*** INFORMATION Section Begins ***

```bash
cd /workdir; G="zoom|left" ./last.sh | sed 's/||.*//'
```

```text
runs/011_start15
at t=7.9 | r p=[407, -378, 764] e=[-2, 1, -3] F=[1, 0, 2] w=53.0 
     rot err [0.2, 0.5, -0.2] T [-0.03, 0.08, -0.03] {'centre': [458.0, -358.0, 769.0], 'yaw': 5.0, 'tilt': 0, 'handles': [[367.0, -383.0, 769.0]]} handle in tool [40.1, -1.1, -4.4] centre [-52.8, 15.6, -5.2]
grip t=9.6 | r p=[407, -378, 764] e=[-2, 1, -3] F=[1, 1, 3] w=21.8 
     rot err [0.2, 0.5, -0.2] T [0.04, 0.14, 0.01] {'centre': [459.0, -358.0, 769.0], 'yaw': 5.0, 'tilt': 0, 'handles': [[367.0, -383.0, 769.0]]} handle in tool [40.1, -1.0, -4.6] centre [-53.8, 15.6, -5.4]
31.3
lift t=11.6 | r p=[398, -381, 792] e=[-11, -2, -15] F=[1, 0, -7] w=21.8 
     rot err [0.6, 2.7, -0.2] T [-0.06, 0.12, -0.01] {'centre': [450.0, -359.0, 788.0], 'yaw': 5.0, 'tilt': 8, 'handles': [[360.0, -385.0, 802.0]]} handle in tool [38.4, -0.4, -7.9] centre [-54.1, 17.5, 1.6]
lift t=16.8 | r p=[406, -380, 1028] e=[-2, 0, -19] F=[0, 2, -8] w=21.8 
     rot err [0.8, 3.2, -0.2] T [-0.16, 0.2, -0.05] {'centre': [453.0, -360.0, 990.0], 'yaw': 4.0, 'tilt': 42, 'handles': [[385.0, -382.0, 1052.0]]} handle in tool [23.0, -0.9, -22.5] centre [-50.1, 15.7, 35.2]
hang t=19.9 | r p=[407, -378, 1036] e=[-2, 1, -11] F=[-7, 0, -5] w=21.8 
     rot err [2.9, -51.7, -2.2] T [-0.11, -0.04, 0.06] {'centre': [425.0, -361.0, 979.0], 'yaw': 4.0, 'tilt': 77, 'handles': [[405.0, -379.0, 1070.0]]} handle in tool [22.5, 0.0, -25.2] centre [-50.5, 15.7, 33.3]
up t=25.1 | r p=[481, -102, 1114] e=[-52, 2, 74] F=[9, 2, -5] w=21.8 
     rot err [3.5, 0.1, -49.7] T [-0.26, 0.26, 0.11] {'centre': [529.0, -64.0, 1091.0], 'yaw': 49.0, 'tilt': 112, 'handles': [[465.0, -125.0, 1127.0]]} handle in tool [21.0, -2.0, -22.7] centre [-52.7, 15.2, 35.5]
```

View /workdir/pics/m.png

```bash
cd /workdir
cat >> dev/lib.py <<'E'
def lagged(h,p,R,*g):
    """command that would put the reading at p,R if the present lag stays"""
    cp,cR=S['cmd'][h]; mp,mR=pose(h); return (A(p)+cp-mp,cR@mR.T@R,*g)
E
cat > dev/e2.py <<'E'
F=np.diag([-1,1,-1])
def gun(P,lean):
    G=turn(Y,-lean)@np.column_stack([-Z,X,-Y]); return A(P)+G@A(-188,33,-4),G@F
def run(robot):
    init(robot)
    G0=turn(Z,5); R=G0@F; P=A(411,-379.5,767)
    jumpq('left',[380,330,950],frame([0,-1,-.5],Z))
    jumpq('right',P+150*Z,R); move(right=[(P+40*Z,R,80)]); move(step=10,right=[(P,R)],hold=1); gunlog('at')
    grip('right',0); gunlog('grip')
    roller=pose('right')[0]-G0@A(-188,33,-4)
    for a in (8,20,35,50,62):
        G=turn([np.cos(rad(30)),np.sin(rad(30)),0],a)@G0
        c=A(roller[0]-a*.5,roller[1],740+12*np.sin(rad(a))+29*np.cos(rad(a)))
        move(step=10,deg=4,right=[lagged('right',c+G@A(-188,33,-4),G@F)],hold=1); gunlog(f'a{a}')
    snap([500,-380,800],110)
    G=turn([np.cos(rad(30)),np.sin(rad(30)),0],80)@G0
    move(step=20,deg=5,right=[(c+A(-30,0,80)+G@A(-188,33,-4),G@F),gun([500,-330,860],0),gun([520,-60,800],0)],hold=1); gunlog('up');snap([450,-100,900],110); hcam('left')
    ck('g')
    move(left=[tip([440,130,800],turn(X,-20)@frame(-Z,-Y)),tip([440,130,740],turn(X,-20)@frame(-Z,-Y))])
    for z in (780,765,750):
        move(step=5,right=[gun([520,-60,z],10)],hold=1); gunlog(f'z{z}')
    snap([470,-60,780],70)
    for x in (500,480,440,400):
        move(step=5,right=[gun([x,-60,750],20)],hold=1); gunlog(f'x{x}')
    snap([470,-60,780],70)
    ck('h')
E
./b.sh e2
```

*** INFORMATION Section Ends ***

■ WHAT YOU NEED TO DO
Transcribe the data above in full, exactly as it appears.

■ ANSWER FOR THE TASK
```bash
cd /workdir; G="zoom|left" ./last.sh | sed 's/||.*//'
```

```text
runs/011_start15
at t=7.9 | r p=[407, -378, 764] e=[-2, 1, -3] F=[1, 0, 2] w=53.0 
     rot err [0.2, 0.5, -0.2] T [-0.03, 0.08, -0.03] {'centre': [458.0, -358.0, 769.0], 'yaw': 5.0, 'tilt': 0, 'handles': [[367.0, -383.0, 769.0]]} handle in tool [40.1, -1.1, -4.4] centre [-52.8, 15.6, -5.2]
grip t=9.6 | r p=[407, -378, 764] e=[-2, 1, -3] F=[1, 1, 3] w=21.8 
     rot err [0.2, 0.5, -0.2] T [0.04, 0.14, 0.01] {'centre': [459.0, -358.0, 769.0], 'yaw': 5.0, 'tilt': 0, 'handles': [[367.0, -383.0, 769.0]]} handle in tool [40.1, -1.0, -4.6] centre [-53.8, 15.6, -5.4]
31.3
lift t=11.6 | r p=[398, -381, 792] e=[-11, -2, -15] F=[1, 0, -7] w=21.8 
     rot err [0.6, 2.7, -0.2] T [-0.06, 0.12, -0.01] {'centre': [450.0, -359.0, 788.0], 'yaw': 5.0, 'tilt': 8, 'handles': [[360.0, -385.0, 802.0]]} handle in tool [38.4, -0.4, -7.9] centre [-54.1, 17.5, 1.6]
lift t=16.8 | r p=[406, -380, 1028] e=[-2, 0, -19] F=[0, 2, -8] w=21.8 
     rot err [0.8, 3.2, -0.2] T [-0.16, 0.2, -0.05] {'centre': [453.0, -360.0, 990.0], 'yaw': 4.0, 'tilt': 42, 'handles': [[385.0, -382.0, 1052.0]]} handle in tool [23.0, -0.9, -22.5] centre [-50.1, 15.7, 35.2]
hang t=19.9 | r p=[407, -378, 1036] e=[-2, 1, -11] F=[-7, 0, -5] w=21.8 
     rot err [2.9, -51.7, -2.2] T [-0.11, -0.04, 0.06] {'centre': [425.0, -361.0, 979.0], 'yaw': 4.0, 'tilt': 77, 'handles': [[405.0, -379.0, 1070.0]]} handle in tool [22.5, 0.0, -25.2] centre [-50.5, 15.7, 33.3]
up t=25.1 | r p=[481, -102, 1114] e=[-52, 2, 74] F=[9, 2, -5] w=21.8 
     rot err [3.5, 0.1, -49.7] T [-0.26, 0.26, 0.11] {'centre': [529.0, -64.0, 1091.0], 'yaw': 49.0, 'tilt': 112, 'handles': [[465.0, -125.0, 1127.0]]} handle in tool [21.0, -2.0, -22.7] centre [-52.7, 15.2, 35.5]
```

View /workdir/pics/m.png

```bash
cd /workdir
cat >> dev/lib.py <<'E'
def lagged(h,p,R,*g):
    """command that would put the reading at p,R if the present lag stays"""
    cp,cR=S['cmd'][h]; mp,mR=pose(h); return (A(p)+cp-mp,cR@mR.T@R,*g)
E
cat > dev/e2.py <<'E'
F=np.diag([-1,1,-1])
def gun(P,lean):
    G=turn(Y,-lean)@np.column_stack([-Z,X,-Y]); return A(P)+G@A(-188,33,-4),G@F
def run(robot):
    init(robot)
    G0=turn(Z,5); R=G0@F; P=A(411,-379.5,767)
    jumpq('left',[380,330,950],frame([0,-1,-.5],Z))
    jumpq('right',P+150*Z,R); move(right=[(P+40*Z,R,80)]); move(step=10,right=[(P,R)],hold=1); gunlog('at')
    grip('right',0); gunlog('grip')
    roller=pose('right')[0]-G0@A(-188,33,-4)
    for a in (8,20,35,50,62):
        G=turn([np.cos(rad(30)),np.sin(rad(30)),0],a)@G0
        c=A(roller[0]-a*.5,roller[1],740+12*np.sin(rad(a))+29*np.cos(rad(a)))
        move(step=10,deg=4,right=[lagged('right',c+G@A(-188,33,-4),G@F)],hold=1); gunlog(f'a{a}')
    snap([500,-380,800],110)
    G=turn([np.cos(rad(30)),np.sin(rad(30)),0],80)@G0
    move(step=20,deg=5,right=[(c+A(-30,0,80)+G@A(-188,33,-4),G@F),gun([500,-330,860],0),gun([520,-60,800],0)],hold=1); gunlog('up');snap([450,-100,900],110); hcam('left')
    ck('g')
    move(left=[tip([440,130,800],turn(X,-20)@frame(-Z,-Y)),tip([440,130,740],turn(X,-20)@frame(-Z,-Y))])
    for z in (780,765,750):
        move(step=5,right=[gun([520,-60,z],10)],hold=1); gunlog(f'z{z}')
    snap([470,-60,780],70)
    for x in (500,480,440,400):
        move(step=5,right=[gun([x,-60,750],20)],hold=1); gunlog(f'x{x}')
    snap([470,-60,780],70)
    ck('h')
E
./b.sh e2
```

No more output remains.